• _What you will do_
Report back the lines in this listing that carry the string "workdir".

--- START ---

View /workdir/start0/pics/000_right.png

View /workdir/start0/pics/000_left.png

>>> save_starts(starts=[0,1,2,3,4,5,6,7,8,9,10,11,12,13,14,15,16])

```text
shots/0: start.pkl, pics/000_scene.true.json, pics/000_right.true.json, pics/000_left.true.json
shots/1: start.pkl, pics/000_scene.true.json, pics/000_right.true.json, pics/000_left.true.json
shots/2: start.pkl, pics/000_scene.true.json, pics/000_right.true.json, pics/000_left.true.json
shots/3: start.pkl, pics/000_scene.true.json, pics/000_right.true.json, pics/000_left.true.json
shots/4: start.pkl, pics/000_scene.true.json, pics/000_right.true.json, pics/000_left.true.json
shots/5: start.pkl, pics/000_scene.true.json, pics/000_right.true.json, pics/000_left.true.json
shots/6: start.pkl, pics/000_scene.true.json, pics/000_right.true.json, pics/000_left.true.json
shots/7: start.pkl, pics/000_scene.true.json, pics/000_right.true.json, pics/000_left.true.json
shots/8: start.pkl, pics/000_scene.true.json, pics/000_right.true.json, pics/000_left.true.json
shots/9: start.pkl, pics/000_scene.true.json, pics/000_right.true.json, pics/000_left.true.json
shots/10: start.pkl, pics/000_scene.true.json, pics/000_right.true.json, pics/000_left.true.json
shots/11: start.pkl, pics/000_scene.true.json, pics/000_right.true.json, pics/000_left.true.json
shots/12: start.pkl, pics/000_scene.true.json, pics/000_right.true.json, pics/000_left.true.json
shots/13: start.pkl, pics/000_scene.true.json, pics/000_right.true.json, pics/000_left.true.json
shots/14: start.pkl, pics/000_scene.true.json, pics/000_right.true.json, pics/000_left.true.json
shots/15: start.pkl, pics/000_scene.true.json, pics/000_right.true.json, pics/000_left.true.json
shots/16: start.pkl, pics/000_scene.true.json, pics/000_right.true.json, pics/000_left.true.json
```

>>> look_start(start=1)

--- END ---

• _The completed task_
View /workdir/start0/pics/000_right.png
View /workdir/start0/pics/000_left.png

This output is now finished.